有価証券報告書-第124期(2023/01/01-2023/12/31)
(3) 人的資本
① 人的資本
当社は、価値創造の源泉である人財を当社の最大の資産であると考え、人財への投資こそが企業価値を高めると強く信じ、「PEOPLE FIRST」の経営理念を掲げ人事制度や施策を進化させ続けてきました。世界中で価値を創出するためには、人財が最も重要な経営資源となります。
企業理念である「BEAUTY INNOVATIONS FOR A BETTER WORLD」を実現し続けていくために、性別や年齢、国籍に関係なく、個々人の違いを認め尊重しあい、新しい価値創造に向けて議論する風土醸成を推進しています。
・「個の力を強くする」
⦅パフォーマンスマネジメント⦆
ビジネスと社員の持続的成長のために、パフォーマンスマネジメントを強化しています。2021年よりグローバルで共通のスキームを導入し、これにより中長期的な業績の向上と社員の成長を図っています。一人ひとりの社員がストレッチした業務アサインメントに挑戦し、それぞれの専門性を高めていきます。
⦅自律的キャリア開発支援⦆
主体的なキャリア開発と専門性を強化するために、2020年から国内資生堂グループ全社員に対しキャリアワークショップやe-learningの実施を行っています。また、社員自身が作成した中長期的なキャリアゴールを描くキャリア・ディベロップメントプラン(CDP)はパフォーマンスマネジメントの一環として扱われ、社員はみずからのキャリア開発にいかす基礎的なビジネススキルや、必要な専門性を高めるさまざまな研修プログラムを自発的に利用できます。
⦅トレーニングプログラム⦆
当社は多様な人財をいかすためにリーダーシップ教育に重点を置いています。
当社の人財育成は「70:20:10の法則」(注)を重視していますが、とりわけトレーニングプログラムは、集中して新しい知見を学ぶ機会であり、優秀な社員と交流しさらに成長意欲を高める機会となります。目的と対象者に応じ、選抜型プログラム・選択型プログラム・必須プログラム、の3種類の研修プログラムを提供しています。
(注)人が成長する際には、業務経験から70%、他者との関わりから20%、トレーニングや自己学習から10%の割合で学ぶという法則。
当社におけるトレーニングプログラム体系
社員が専門性を高めるために、自律的な学習を推奨するラーニングプラットフォームとしてLinkedIn Learningを導入し、グローバルに働く社員が同じプラットフォームで受講できるよう展開しています。
⦅選抜型プログラム⦆
戦略的タレント育成を目的に、資生堂グループ各領域の幹部候補社員に対しては、グローバル共通の教育体系Shiseido Leadership Academyにおいて能力開発と国と地域を越えたネットワークの構築を促しています。
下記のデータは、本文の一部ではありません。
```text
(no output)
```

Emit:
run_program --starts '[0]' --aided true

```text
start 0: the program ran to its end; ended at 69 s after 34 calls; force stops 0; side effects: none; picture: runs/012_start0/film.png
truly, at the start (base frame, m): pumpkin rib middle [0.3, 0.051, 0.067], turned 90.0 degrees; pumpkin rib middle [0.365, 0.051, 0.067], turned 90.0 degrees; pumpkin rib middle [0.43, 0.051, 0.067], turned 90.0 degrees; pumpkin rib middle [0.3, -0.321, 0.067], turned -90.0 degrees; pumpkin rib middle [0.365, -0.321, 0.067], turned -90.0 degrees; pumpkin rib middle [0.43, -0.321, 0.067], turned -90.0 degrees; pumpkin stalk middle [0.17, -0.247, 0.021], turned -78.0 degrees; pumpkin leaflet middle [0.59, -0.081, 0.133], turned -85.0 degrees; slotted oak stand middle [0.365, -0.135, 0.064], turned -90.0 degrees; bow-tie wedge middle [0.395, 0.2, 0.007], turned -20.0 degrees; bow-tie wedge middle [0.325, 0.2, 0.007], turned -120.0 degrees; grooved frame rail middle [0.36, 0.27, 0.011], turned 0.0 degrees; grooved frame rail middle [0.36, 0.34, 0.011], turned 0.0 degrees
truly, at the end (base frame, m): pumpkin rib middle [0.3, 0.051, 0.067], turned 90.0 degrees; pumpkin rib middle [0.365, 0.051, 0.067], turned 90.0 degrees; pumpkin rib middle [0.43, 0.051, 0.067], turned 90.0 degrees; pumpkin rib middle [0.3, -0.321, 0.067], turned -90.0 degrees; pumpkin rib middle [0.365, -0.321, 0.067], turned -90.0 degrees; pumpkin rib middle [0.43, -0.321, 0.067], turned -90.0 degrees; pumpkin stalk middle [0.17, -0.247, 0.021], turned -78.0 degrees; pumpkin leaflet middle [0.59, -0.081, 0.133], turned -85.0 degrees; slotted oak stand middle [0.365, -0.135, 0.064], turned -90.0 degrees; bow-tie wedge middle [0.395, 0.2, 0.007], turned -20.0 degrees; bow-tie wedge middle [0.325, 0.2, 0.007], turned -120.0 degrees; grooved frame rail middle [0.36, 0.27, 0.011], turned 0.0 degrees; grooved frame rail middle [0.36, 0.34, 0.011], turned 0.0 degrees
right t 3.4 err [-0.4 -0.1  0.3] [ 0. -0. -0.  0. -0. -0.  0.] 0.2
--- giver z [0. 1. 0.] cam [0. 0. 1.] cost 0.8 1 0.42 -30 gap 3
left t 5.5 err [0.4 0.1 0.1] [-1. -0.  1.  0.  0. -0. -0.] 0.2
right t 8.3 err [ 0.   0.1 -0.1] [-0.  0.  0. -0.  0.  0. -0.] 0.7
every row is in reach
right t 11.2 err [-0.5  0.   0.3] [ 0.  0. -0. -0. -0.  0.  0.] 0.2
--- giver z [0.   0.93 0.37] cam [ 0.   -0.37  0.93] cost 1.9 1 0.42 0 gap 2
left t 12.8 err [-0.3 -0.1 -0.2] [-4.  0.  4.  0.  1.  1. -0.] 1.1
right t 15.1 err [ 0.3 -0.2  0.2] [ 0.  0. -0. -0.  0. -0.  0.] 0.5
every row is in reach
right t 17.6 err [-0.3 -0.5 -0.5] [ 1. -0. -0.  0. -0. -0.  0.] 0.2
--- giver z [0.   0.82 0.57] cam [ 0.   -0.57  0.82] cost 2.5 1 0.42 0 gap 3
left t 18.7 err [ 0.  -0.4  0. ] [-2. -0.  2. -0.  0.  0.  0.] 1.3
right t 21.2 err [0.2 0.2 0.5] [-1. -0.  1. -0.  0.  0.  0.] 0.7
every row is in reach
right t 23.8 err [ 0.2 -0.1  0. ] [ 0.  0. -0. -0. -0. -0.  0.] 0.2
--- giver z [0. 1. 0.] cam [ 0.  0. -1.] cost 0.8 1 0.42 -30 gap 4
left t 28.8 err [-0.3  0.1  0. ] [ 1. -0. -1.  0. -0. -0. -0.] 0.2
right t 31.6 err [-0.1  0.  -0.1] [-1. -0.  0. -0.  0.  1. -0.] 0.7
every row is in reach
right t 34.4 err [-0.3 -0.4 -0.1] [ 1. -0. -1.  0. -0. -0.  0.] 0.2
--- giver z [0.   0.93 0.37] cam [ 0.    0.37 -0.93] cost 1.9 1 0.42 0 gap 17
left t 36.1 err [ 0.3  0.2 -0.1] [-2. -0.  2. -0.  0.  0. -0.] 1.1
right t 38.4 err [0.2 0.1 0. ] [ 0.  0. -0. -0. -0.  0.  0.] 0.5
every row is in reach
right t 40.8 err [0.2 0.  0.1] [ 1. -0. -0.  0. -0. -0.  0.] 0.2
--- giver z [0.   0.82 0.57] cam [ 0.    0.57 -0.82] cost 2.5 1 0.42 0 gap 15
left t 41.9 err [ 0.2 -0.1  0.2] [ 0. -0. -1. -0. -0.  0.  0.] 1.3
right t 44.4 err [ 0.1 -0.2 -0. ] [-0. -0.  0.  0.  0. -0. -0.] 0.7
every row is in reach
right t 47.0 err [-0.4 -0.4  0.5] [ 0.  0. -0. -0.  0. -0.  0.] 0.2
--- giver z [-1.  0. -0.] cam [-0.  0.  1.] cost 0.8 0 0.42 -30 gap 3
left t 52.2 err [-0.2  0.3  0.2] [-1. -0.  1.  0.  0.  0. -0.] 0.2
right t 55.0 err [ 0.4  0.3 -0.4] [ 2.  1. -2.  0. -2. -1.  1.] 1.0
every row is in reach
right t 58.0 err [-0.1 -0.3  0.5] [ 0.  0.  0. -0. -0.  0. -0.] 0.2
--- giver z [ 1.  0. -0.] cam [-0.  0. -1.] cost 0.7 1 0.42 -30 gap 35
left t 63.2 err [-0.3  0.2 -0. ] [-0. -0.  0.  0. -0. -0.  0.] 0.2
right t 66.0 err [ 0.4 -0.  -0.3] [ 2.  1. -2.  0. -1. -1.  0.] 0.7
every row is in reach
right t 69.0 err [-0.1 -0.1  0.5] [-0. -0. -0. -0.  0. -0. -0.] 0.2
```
Shiseido Leadership Academyでは選抜された次世代リーダーに外部ビジネススクールと提携したプログラムを提供し、リーダーシップや経営スキルを学びます。また女性リーダー育成にも力を入れており、優秀な女性社員が自身や周囲のアンコンシャスバイアス(無意識の思い込みや偏見)から自由になるための「NEXT LEADERSHIP SESSION for WOMEN」を2017年から毎年実施しています。
次世代を担う経営リーダーを育成する施設「Shiseido Future University」を、創業の地である銀座に2023年11月にオープンしました。「Shiseido Future University」は、資生堂ならではの価値創造とイノベーションを創出するために、ビューティーカンパニーにふさわしい美への感性や心の豊かさ、最先端のグローバルレベルのビジネス知見を合わせもったリーダーの育成を目指しています。国内外グループ会社から選抜された次世代の経営リーダーとなる人財を中心に、みずからビジョンを描き、長期的な視点で企業価値を高め、変革を実現する突き抜けた経営リーダーへの人材開発を行います。

⦅選択型プログラム⦆
社員が高いパフォーマンスを発揮し自律的なキャリアを形成するよう、みずから手を挙げて受講することができる選択型プログラムを実施しています。日本国内では、職種を問わない基礎的なビジネススキル研修や、高い向上心を持つ若手社員を対象としたMBA派遣のほか、それぞれの専門領域でさらに専門性を高めるためのセールスアカデミーやマーケティングアカデミーなどを実施しています。
⦅必須プログラム⦆
新入社員研修や3年目研修、新任職制マネージャー研修など、キャリア形成の節目となるタイミングで、必須プログラムを提供しています。リーダー(職制マネージャー)に対してはマネージャートレーニングやマネージャーワークショップでマネジメントスキルの研修を強化し、公正な評価と各部門での人財育成に努めています。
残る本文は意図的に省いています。